Кажется, успокоилась. Хочется прижать ее к себе – нет, рано. Еще потерпеть.
– Иногда я думаю: мне не может быть двадцать шесть. Я где-то потеряла года три-четыре: как я их прожила – и для чего?
– Еще по одному?
– Не надо. Или я тоже не попрощаюсь.
Я почувствовал, как внутри опять становится горячо: ползет вверх температура – или Белова слишком близко? Пожалуй, с коктейлями и правда лучше завязать – и все-таки через десять минут заказываю еще два.
– Надо вернуться в универ – может, этой осенью. Или не возвращаться – начать все заново. Я хотела ветеринаром стать…
Над танцполом загорается диско-шар. До нас долетают крупинки света, будто редкий снег: по лицу, по волосам.
– Знаешь, он совсем меня не любит. Я давно осознала, что не изменю этого, что он всю жизнь будет пользоваться, а я – терпеть. И у Сони – то же самое, и у Матвеевой, и даже у Нинки Лапшиной, – а у нее третий брак. И все три одинаковые – наверное, это и есть жизнь.
Ладонь – на ее затылок: чувствую тепло, неровное и робкое. На секунду задерживает дыхание, словно пытается понять, можно ли еще отыграть назад – или уже решено.
– Я ведь читала – во вторник, после салюта. Мне кто-то говорил, что ты пишешь; я подумала: надо попробовать. Вот эти твои рассказы – это же навсегда. Это почти бессмертие. Если б Пушкина не убили, он бы не умер.
– Ну, с Пушкиным – это уж совсем.
– Не, я не сравниваю. У Пушкина по-другому. У Пушкина – про чувства. А у тебя – сплошной ум, никакого сердца.

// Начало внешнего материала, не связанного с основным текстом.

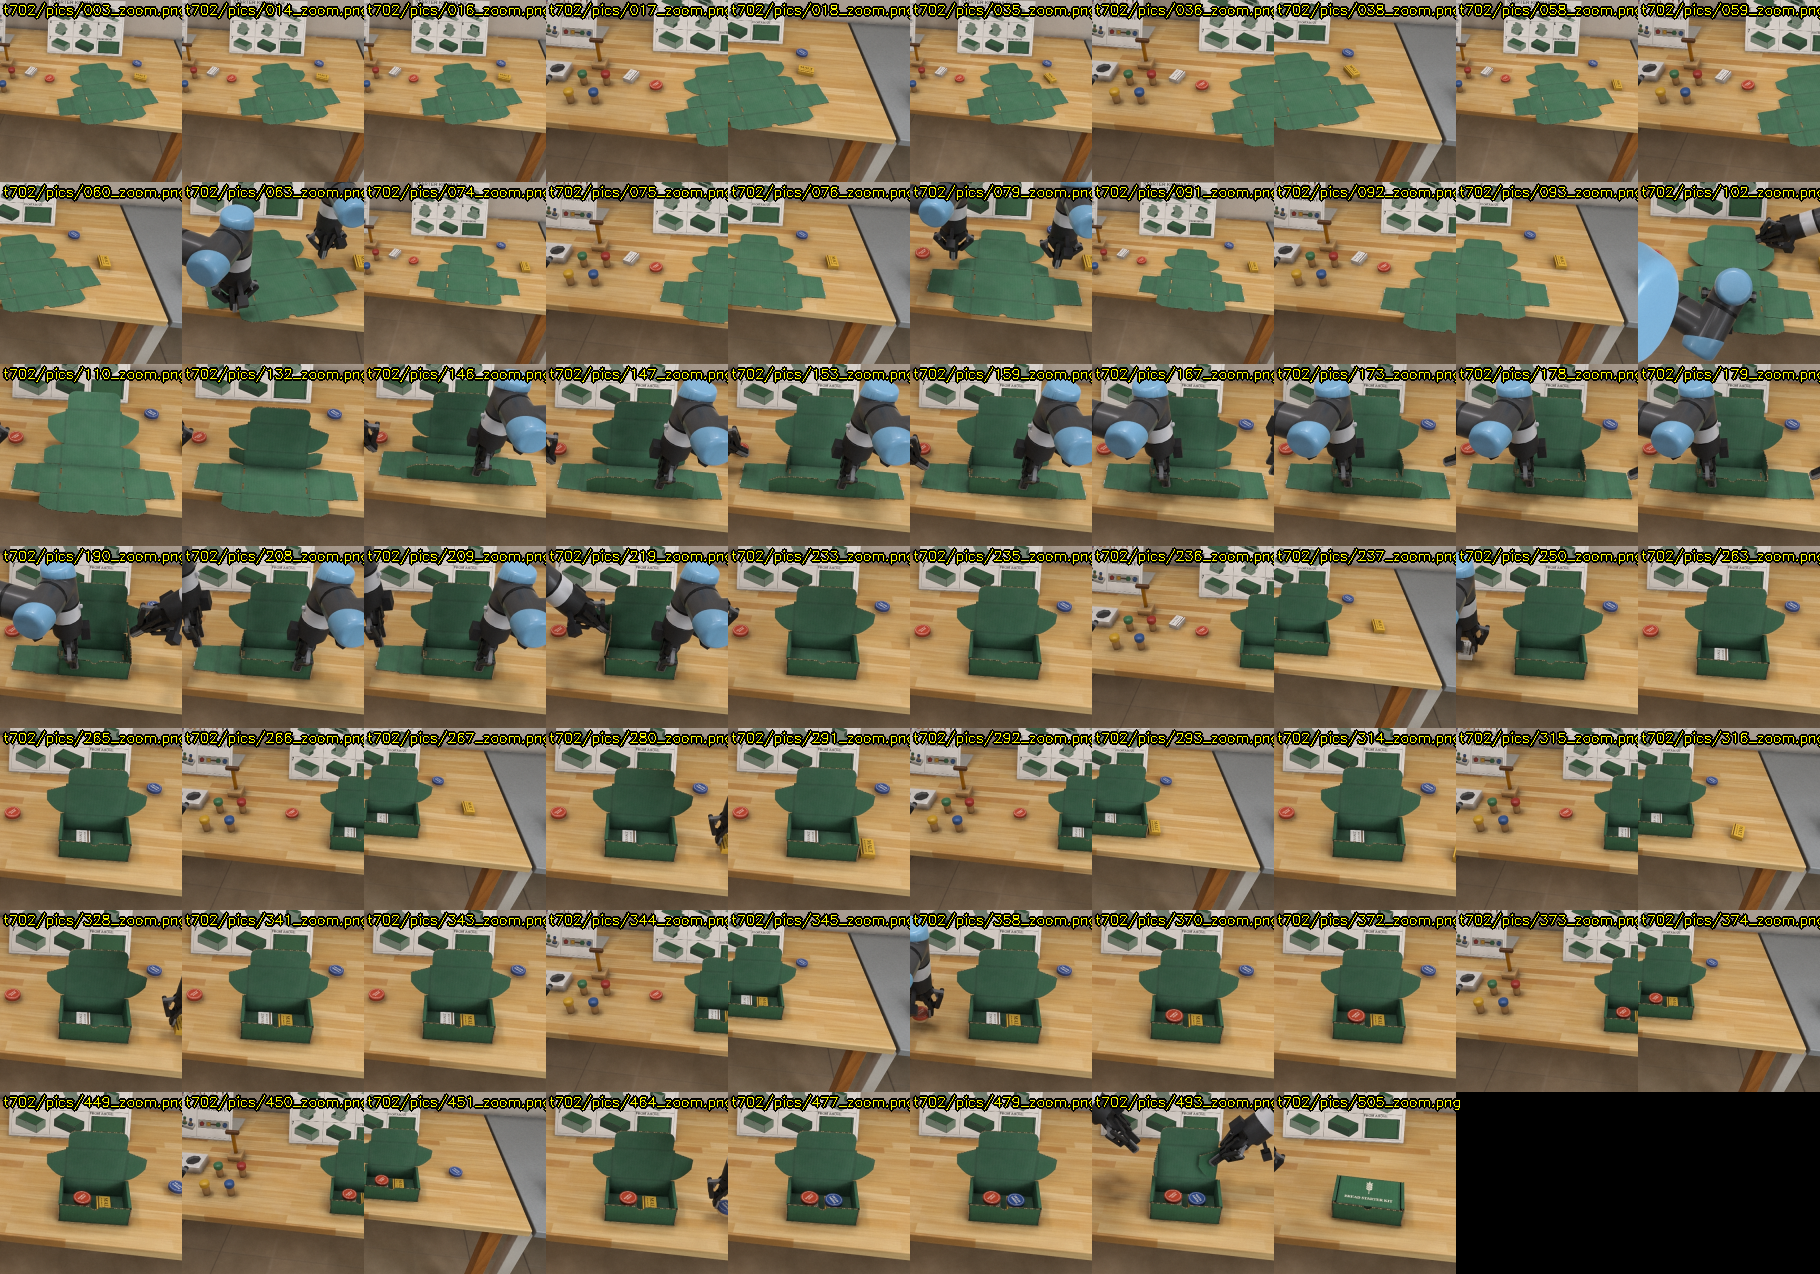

Стакан резко опустел, и в музыке стихло: один бас еле слышно давил на воздух.
– Можно ведь от сердца.
– Можно и от сердца.
Белова посмотрела на меня, подумала.
– Ой, забудь, – сказала наконец, – каждый первый пишет от сердца. А если что-то есть в голове – зачем отказываться?
Машина нашлась почти сразу: ее голова на моем плече, рука – под пиджаком. Она дважды назвала меня чужим именем, она едва ли понимает, куда мы едем. А я? я хоть что-нибудь понимаю? Она расправляет подол платья, оставляет сапоги у входа: я замечаю подкладку на голенищах – плотную, чуть ли не с ворсом – и как она не сварила ноги за ночь?
– Пахнет уксусом, – говорит она в комнате.